The effectiveness of Xyrem for the treatment of narcolepsy symptoms was established in four multi-center, placebo-controlled, studies over a period of time between four and eight weeks. The studies examined three dosages of Xyrem (4.5g per night, 6g per night and 9g per night) taken in two equally divided doses (the first at bedtime and the second 2.5 to four hours later).

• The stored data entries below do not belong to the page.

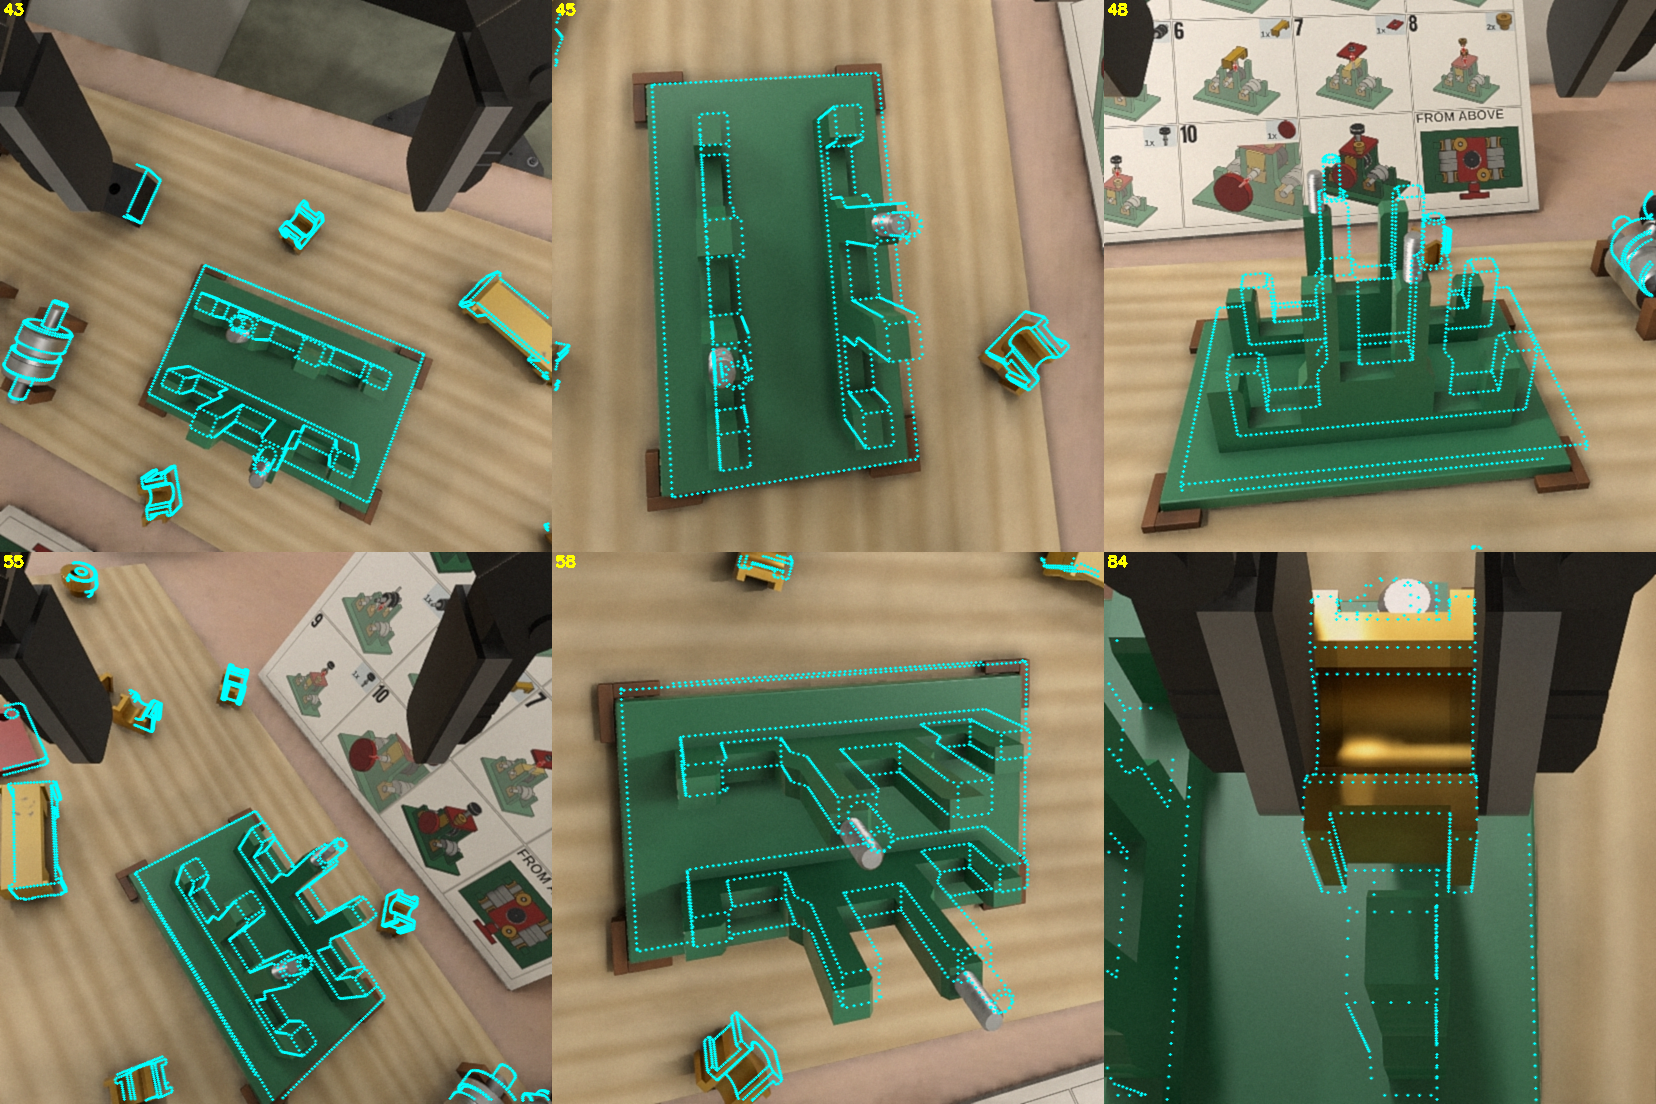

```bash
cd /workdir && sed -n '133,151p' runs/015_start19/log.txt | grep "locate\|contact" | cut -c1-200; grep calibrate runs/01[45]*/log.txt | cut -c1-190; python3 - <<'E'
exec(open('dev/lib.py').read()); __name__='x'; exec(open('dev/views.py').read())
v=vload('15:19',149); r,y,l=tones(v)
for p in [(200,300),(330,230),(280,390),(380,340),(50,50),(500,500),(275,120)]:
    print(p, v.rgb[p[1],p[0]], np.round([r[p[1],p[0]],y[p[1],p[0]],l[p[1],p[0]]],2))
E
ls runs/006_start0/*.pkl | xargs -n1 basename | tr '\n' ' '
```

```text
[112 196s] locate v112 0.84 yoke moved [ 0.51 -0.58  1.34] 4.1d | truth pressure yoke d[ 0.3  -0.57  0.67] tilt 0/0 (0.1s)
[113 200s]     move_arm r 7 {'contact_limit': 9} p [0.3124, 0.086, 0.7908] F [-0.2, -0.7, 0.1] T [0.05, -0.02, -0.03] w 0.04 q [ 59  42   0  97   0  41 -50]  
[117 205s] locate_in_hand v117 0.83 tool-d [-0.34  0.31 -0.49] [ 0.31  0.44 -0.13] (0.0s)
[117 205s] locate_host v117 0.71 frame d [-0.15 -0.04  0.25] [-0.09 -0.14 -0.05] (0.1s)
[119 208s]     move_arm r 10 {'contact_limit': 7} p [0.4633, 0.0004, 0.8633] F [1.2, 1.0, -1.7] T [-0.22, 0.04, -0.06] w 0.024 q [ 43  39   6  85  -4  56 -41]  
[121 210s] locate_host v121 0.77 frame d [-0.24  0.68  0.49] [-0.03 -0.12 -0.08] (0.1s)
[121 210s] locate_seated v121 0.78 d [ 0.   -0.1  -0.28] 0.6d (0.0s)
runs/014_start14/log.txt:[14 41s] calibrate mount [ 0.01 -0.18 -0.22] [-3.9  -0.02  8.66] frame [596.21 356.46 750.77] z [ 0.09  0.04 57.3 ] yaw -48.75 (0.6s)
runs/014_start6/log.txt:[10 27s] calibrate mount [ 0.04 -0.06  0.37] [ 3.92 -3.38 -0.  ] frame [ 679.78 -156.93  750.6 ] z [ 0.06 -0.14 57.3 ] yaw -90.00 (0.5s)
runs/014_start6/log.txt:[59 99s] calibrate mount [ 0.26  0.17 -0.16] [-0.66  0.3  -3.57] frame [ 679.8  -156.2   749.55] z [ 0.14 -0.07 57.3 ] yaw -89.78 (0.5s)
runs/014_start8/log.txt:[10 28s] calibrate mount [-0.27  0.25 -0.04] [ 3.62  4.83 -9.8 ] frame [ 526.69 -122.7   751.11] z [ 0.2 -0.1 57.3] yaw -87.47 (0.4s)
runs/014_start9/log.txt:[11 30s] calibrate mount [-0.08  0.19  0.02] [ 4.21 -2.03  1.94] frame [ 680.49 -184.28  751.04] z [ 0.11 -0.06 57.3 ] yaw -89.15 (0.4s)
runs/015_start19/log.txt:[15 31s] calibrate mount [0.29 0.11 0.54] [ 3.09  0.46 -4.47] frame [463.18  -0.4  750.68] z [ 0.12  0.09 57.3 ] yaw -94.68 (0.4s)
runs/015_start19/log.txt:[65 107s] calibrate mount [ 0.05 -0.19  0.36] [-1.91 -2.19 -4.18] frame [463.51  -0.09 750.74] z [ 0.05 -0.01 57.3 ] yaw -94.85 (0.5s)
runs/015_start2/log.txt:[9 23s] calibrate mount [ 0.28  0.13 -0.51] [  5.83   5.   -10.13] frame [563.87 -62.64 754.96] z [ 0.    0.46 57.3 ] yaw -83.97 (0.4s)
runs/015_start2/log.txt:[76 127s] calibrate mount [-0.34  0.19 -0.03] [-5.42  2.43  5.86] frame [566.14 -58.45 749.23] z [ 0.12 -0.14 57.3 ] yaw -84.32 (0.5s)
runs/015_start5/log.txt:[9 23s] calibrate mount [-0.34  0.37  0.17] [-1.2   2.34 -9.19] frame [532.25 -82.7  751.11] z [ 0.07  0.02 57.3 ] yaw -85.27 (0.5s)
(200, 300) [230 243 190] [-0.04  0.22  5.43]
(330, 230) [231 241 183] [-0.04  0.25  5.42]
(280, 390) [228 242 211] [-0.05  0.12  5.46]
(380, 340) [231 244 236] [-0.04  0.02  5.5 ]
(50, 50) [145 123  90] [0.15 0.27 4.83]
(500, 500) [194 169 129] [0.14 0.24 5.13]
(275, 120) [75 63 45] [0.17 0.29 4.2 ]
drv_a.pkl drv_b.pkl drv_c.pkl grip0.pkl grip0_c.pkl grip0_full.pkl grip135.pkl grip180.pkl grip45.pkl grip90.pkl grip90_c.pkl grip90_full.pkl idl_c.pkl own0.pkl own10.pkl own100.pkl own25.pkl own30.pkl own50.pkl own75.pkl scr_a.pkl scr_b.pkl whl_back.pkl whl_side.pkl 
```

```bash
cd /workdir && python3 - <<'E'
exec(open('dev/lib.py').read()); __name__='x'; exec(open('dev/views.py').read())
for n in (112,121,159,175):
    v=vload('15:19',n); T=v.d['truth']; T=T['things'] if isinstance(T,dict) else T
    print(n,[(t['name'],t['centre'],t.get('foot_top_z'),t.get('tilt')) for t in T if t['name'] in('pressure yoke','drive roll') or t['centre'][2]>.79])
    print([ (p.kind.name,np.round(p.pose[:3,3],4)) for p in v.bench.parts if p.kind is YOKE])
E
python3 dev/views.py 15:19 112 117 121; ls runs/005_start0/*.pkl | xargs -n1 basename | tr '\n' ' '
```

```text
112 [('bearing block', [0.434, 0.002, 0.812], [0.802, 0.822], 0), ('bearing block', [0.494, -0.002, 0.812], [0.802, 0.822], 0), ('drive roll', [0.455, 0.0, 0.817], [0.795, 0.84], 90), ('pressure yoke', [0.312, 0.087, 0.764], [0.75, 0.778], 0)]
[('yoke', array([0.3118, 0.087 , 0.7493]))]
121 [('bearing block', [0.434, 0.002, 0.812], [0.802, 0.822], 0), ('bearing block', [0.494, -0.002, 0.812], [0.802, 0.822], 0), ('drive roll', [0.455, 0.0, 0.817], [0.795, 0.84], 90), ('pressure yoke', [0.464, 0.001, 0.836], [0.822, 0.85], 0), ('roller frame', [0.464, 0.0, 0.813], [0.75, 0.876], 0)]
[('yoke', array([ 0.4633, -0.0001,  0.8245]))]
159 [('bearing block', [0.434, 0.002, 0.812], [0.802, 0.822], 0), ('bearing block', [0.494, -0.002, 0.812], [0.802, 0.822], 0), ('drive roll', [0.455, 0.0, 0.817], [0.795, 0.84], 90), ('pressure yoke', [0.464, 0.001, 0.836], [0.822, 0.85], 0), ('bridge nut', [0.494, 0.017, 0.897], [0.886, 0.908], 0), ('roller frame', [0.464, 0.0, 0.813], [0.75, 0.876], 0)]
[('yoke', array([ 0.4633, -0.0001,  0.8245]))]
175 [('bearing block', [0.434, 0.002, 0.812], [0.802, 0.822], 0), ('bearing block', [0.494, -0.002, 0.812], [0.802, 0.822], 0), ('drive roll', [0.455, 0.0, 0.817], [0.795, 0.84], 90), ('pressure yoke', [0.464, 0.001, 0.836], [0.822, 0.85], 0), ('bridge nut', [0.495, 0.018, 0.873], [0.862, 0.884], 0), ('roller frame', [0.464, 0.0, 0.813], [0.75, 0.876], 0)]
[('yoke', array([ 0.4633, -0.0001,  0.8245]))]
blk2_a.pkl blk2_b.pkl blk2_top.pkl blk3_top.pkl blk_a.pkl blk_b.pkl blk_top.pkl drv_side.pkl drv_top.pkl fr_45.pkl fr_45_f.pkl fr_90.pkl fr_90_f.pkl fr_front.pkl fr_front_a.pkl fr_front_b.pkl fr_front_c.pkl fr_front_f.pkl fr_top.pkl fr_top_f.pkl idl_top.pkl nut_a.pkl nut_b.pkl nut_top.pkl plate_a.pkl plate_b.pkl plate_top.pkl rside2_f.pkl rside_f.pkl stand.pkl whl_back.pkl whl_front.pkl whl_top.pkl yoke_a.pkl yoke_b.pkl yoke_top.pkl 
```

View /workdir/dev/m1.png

Two well-controlled clinical trials demonstrated that Xyrem at doses of 6g and 9g per night is effective at subjectively (as measured by the Epworth sleepiness scale) and objectively (as measured by the maintenance of wakefulness test) improving excessive daytime sleepiness. In addition, two well-controlled clinical trials demonstrated that all dosages of Xyrem significantly reduced the frequency of cataplexy attacks.
Furthermore, patients on the 6g or 9g per night doses saw significant improvements in symptom severity – with the majority of them rating much or very much improved on the clinical global impression of change (CGI-C) in day and nighttime symptoms scale.
Xyrem was also generally well tolerated and no treatment-related serious adverse events were reported.